Ligue Europa : Qui es-tu le Sparta Prague ?

Reuters

Un monument d’Europe centrale

Beethoven, Mozart, Kafka, Kundera : la capitale tchèque a vu séjourner en son sein bon nombre de noms glorieux du monde de l’art. Quoi de plus logique alors pour elle que d’abriter le club le plus célèbre du pays : l’AC Sparta Prague.  Fondé en 1893, un an après la création de son rival éternel, le Slavia Prague, le Sparta est historiquement l’équipe de la classe ouvrière et du prolétariat, quand son voisin demeure associé à l’élite et aux intellectuels, du fait d’avoir été créé par un groupe d’étudiant en littérature.

Champion à douze reprises depuis l’éclatement de l’URSS en 1993 (de loin le plus haut total du pays), le Sparta tire son nom de la mythologie grecque et de la célèbre cité de Péloponnèse. Sauf qu’il n’a pas toujours porté ce nom ! Durant le joug communiste de l’après-guerre, le club changera plusieurs fois d’appellation. En 1953, il devient le Spartak Prague et ce jusqu’en 1965. Parmi les grands joueurs passés par le club, on retiendra les noms de Karel Poborsky, Tomas Rosicky et Petr Cech.

Le Sparta Prague, l’Arsenal tchèque

Les Rouges, ou Rudí en tchèque, acquièrent ce surnom au début du XXe siècle après un voyage à Londres de leur président de l’époque, le docteur Petrić, pour assister à un match de Woolwich Arsenal.
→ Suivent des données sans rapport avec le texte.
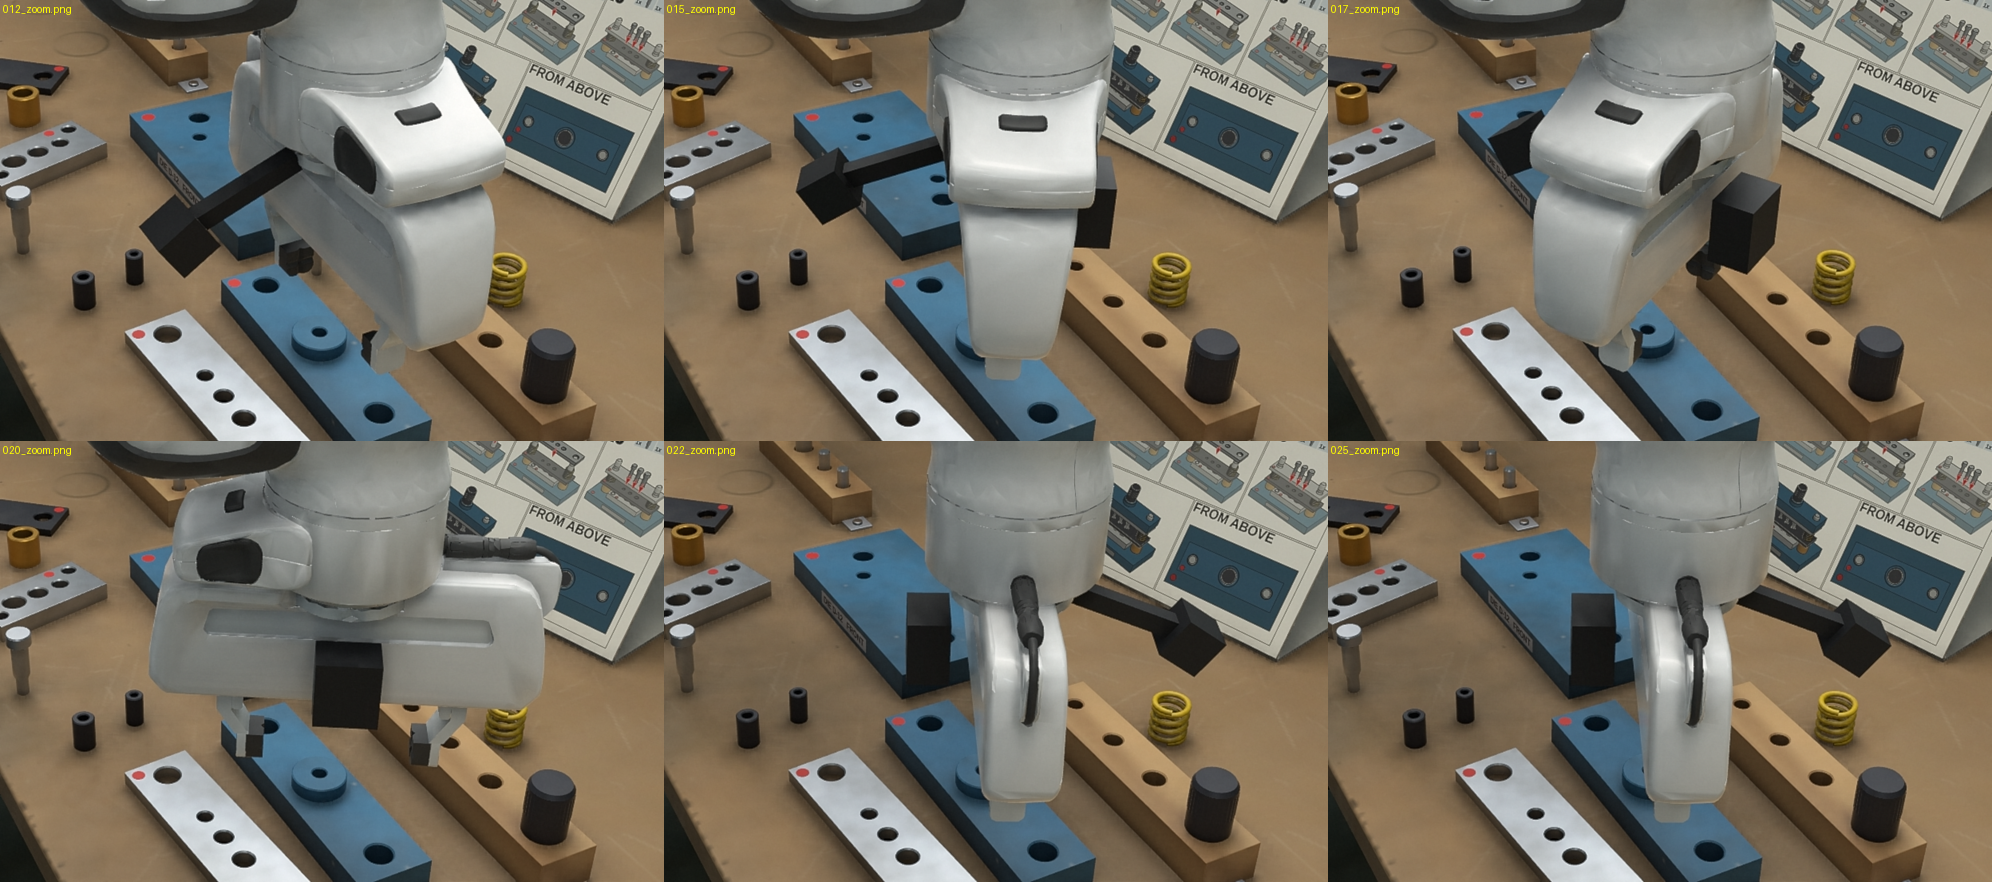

Conquis par le niveau de jeu et la tunique rouge-bordeaux de la formation anglaise, il décide à son retour en Tchécoslovaquie de faire porter la même tenue à son équipe.

L’histoire réunira les deux clubs à deux autres occasions. La première fois par l’intermédiaire d’un certain John Dick. Illustre joueur écossais d’Arsenal (284 matchs), cet ancien défenseur central devenu entraîneur prend la tête du Sparta Prague en 1919, avec qui il remportera cinq championnats consécutifs, ce qui vaudra à son groupe d’être surnommé les « Iron Sparta ».

La seconde fois, c’est Thierry Henry, le 18 octobre 2005, qui accolera l’histoire des deux formations. Ce soir-là, les hommes d’Arsène Wenger se déplacent au Generali Arena pour un match de poules de Ligue des Champions. Une rencontre où l’attaquant français, auteur d’un doublé dont un superbe but de l’extérieur du pied droit, devient le meilleur réalisateur de l’histoire d’Arsenal devant Ian Wright.

Une suprématie contestée

Club le plus titré de République Tchèque, le Sparta Prague n’a jamais totalement concrétisé sa domination nationale sur la scène continentale. L’équipe praguoise n’a remporté aucun titre européen, et possède pour meilleurs résultats trois quarts de finale de C1. Depuis quelques années, le Sparta doit en plus faire face à la concurrence de l’équipe émergente de République Tchèque : le Viktoria Plzen. Champions en titre, les Viktoriáni sont en route pour le doublé puisqu’ils caracolent en tête du classement avec neuf unités d’avance sur les hommes de la capitale. Ce soir, le Sparta, tombeur de la Lazio au tour précédent, tentera à Villarreal de se rapprocher pour la première fois de son histoire d’une demi-finale de Ligue Europa. De  manière à replacer comme il se doit le football tchèque sur la carte de l’Europe.